This story is completely true, and we all have one. More to come…
“Two weeks in the desert will change a man,” Jeff muttered, his voice scoured by sun and heat. “Glistening lakes ever in the distance, shimmering silver on the horizon, filled with sweet, cool, life-giving water. They were lies. Lies! The Madness. The Heat. The Sand, woe, always the Sand! Chafing... chafing... chafing..."
The insane fire faded from his eyes and finally he slept like a dog (dreaming of chasing rabbits through endless fields of grass). Jeff had wandered into the Great British Desert not twenty minutes before. The desert, located in Mauritania, is really quite puny, and if the frequent thunderstorms aren’t enough to keep you away, then bear in mind that you can get a pretty nasty sunburn when it isn’t raining.

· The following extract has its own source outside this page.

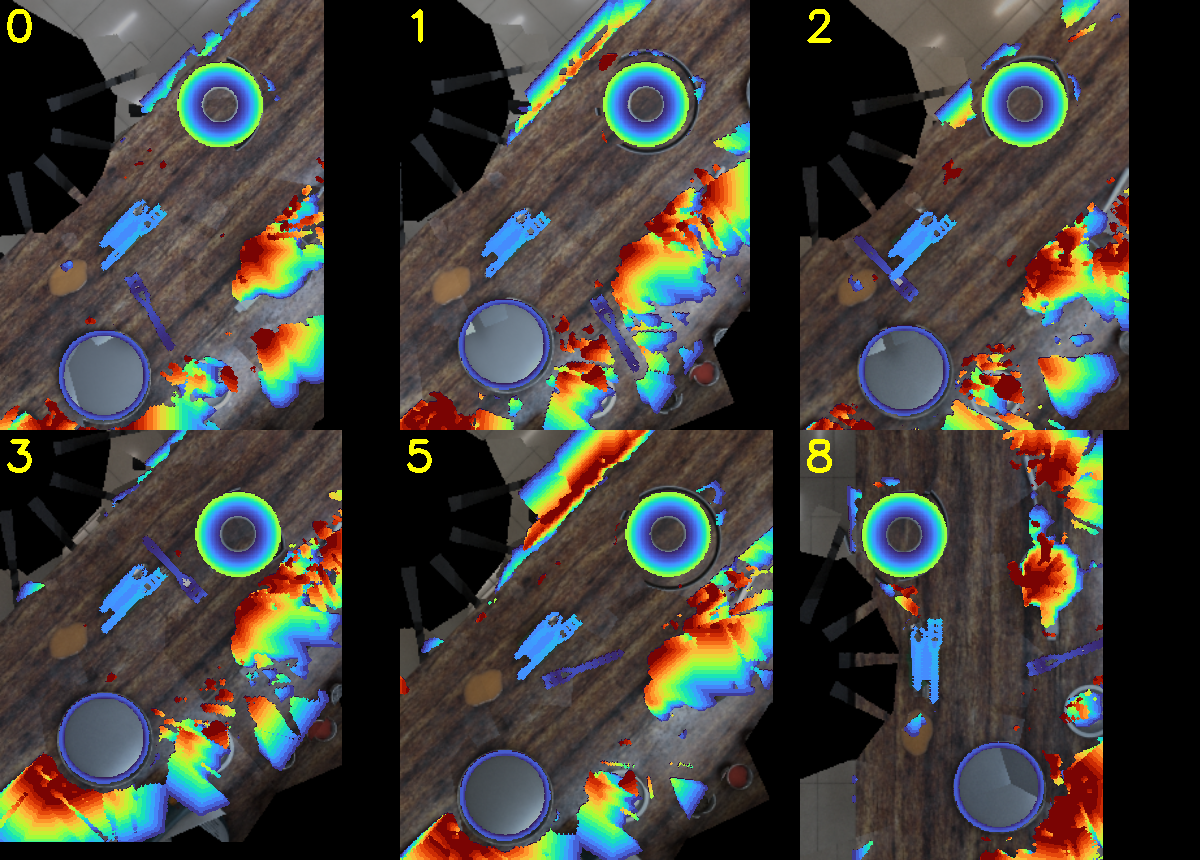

A shaft of light streamed through a porthole and pierced Jeff in the eyeball. He awoke, shackled to the bulwarks of a Spanish frigate heading for the South Seas. He heard sea chanteys. A skeleton was chained up beside him. And, dear lord, is that a parrot? Suddenly he realized this predicament was entirely too cliché. Breaking the chains, but leaving the bulwarks relatively unharmed, he battled his way to the main deck and dove into the sea, declaring, “I don’t know how to swim!”
It wasn’t long before he was thrown up on the barnacled shores of a giant’s armpit. Palm trees grew from a thick, sweaty mat of hair and Birds of Paradise nested there. For days he roamed savannahs and glens, for grass had grown where skin should be. And, in a moment of complete cosmic psychosis, the giant exploded, and Jeff was launched high into the air.
In many ways, Jeff’s life is best described as a series of massive explosions…
The mystery of how the tentacular violin came into being is… a mystery. All anyone knows, and that includes Jeff, is that one day he arrived at band practice, opened his case, and gasped (For over an hour. One long inhalation, causing a massive low pressure system that still lingers somewhere over the Atlantic). The old violin had been replaced with one carved from the tentacular hook of a giant squid. With reverence that even the Pope would find awe-inspiring, Jeff’s trembling hand reached out and grasped the object. He took the bow and slowly drew it across the glimmering calcium filaments that stretched across the instrument. The violin was silent. Then, imperceptively, a tremulous note sang out. A primal scream escaped Jeff’s lips. His left brain fled, and his right brain left, leaving him in the middle with nothing but the most celestial instrument he had ever seen.
Thankfully, Jeff managed to piece together the semblance of a mind. Practice continued as usual. And, though the spectacular tentacular violin has yet to define its true origins, no one in their right mind, or their left, dared question where Jeff got it.
And thusly went going just so did the story go, and so it is today.